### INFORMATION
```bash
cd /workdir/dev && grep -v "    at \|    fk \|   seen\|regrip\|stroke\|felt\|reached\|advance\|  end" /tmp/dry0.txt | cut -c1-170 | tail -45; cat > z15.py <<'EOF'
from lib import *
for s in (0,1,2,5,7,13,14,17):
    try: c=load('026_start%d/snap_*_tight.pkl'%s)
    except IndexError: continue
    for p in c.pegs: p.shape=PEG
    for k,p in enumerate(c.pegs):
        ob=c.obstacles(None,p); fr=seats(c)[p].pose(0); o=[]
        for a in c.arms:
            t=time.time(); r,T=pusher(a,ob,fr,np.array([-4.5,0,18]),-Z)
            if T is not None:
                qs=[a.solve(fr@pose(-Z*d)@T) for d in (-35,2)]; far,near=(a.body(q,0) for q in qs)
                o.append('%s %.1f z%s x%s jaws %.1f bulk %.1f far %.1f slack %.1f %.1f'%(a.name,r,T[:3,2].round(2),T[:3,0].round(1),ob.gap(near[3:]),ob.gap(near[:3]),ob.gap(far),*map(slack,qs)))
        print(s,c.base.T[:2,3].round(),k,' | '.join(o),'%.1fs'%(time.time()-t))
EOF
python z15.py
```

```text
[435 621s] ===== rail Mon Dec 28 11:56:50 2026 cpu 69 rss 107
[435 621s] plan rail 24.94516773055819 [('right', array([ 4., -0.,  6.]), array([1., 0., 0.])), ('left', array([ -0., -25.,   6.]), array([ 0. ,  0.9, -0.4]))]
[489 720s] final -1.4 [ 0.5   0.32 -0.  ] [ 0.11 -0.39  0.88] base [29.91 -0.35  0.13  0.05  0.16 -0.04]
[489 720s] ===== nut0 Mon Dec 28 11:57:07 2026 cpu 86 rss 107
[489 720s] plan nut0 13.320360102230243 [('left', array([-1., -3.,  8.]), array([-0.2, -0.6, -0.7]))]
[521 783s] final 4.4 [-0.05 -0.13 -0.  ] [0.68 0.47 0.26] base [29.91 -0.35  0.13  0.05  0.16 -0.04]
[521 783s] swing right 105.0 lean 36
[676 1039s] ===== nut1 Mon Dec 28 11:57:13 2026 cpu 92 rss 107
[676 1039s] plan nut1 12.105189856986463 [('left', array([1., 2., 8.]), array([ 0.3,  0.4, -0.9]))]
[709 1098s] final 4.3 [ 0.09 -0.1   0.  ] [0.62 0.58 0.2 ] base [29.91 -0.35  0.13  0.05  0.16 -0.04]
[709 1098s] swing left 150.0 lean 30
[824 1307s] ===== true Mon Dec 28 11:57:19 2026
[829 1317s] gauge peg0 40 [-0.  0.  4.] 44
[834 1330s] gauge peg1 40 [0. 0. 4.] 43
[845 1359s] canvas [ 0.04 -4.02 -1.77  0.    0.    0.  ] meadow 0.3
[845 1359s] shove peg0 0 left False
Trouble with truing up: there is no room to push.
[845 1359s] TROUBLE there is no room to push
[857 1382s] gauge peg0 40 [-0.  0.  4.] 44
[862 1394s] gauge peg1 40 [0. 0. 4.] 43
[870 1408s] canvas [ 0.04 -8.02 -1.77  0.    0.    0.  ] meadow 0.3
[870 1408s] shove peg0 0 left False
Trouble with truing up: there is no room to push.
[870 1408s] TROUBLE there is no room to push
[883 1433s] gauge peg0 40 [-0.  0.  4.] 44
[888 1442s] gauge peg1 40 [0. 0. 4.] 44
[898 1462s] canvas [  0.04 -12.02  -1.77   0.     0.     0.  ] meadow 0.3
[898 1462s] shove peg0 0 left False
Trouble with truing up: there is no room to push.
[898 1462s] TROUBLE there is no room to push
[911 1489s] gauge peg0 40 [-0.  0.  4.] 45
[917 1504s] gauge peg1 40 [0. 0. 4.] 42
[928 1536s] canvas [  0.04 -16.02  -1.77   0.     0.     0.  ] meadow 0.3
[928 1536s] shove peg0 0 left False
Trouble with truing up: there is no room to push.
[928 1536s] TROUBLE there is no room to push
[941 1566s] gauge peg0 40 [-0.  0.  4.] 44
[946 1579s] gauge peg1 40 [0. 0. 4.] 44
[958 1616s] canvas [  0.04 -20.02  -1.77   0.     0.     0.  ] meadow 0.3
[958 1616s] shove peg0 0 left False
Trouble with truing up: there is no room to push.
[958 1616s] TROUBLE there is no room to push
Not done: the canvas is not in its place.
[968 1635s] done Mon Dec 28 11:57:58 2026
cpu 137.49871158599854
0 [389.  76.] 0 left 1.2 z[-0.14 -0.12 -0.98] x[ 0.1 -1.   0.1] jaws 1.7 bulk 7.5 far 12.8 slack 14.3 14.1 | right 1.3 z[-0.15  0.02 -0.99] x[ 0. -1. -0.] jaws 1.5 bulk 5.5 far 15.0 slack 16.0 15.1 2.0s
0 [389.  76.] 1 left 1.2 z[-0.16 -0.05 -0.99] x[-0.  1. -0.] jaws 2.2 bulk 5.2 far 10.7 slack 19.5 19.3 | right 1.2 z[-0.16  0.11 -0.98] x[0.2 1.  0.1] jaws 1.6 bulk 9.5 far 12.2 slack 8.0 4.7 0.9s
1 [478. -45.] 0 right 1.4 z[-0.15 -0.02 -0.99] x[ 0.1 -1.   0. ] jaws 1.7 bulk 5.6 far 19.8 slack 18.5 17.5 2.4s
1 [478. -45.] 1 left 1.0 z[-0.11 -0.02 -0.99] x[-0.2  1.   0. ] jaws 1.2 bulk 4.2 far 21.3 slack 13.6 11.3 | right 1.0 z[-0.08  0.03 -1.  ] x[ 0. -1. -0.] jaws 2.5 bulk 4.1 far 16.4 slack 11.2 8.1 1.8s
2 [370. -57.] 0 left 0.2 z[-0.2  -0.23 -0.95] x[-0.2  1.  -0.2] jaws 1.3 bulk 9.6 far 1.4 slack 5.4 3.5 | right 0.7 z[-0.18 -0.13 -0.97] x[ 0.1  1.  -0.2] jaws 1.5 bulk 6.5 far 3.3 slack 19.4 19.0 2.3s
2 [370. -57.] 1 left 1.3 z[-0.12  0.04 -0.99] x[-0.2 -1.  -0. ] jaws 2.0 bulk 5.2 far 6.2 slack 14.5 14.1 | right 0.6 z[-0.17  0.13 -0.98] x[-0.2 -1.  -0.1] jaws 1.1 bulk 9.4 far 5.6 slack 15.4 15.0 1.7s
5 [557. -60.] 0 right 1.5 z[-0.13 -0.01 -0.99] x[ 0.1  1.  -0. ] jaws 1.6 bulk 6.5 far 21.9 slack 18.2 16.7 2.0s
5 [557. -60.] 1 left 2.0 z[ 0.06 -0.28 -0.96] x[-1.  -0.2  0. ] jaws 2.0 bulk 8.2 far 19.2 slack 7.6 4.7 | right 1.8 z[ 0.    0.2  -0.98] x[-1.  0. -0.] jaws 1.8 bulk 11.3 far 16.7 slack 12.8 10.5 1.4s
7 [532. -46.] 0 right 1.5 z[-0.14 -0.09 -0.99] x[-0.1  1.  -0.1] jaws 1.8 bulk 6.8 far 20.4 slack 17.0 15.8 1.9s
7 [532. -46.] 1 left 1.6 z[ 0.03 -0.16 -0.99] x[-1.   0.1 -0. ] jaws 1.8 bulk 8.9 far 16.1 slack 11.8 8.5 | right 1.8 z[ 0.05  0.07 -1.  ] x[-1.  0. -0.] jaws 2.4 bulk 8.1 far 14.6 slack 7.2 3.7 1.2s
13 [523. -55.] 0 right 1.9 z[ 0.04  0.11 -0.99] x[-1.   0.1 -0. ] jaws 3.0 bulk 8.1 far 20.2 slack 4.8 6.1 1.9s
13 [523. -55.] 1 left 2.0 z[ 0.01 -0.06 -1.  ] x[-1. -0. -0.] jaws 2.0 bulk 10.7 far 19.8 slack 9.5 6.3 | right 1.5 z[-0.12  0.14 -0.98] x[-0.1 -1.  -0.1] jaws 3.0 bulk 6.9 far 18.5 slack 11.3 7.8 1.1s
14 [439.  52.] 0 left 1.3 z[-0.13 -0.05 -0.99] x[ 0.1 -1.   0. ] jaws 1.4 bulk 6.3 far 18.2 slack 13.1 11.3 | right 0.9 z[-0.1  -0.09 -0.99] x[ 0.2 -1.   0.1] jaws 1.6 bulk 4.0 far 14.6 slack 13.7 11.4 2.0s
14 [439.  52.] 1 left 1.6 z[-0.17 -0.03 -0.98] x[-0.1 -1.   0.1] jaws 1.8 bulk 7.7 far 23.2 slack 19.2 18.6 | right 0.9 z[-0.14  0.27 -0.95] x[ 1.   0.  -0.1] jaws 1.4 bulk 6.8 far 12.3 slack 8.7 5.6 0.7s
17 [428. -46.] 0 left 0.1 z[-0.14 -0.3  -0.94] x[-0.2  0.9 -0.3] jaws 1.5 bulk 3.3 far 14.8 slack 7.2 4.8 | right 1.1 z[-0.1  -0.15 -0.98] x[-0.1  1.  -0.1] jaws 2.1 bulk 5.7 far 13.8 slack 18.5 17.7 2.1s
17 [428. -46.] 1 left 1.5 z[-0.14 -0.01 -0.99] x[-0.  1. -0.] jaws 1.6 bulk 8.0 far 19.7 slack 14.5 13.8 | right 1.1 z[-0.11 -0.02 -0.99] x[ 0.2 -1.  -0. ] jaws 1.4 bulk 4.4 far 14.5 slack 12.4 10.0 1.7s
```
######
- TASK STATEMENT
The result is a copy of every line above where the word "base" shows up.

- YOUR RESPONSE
        print(s,c.base.T[:2,3].round(),k,' | '.join(o),'%.1fs'%(time.time()-t))
[489 720s] final -1.4 [ 0.5   0.32 -0.  ] [ 0.11 -0.39  0.88] base [29.91 -0.35  0.13  0.05  0.16 -0.04]
[521 783s] final 4.4 [-0.05 -0.13 -0.  ] [0.68 0.47 0.26] base [29.91 -0.35  0.13  0.05  0.16 -0.04]
[709 1098s] final 4.3 [ 0.09 -0.1   0.  ] [0.62 0.58 0.2 ] base [29.91 -0.35  0.13  0.05  0.16 -0.04]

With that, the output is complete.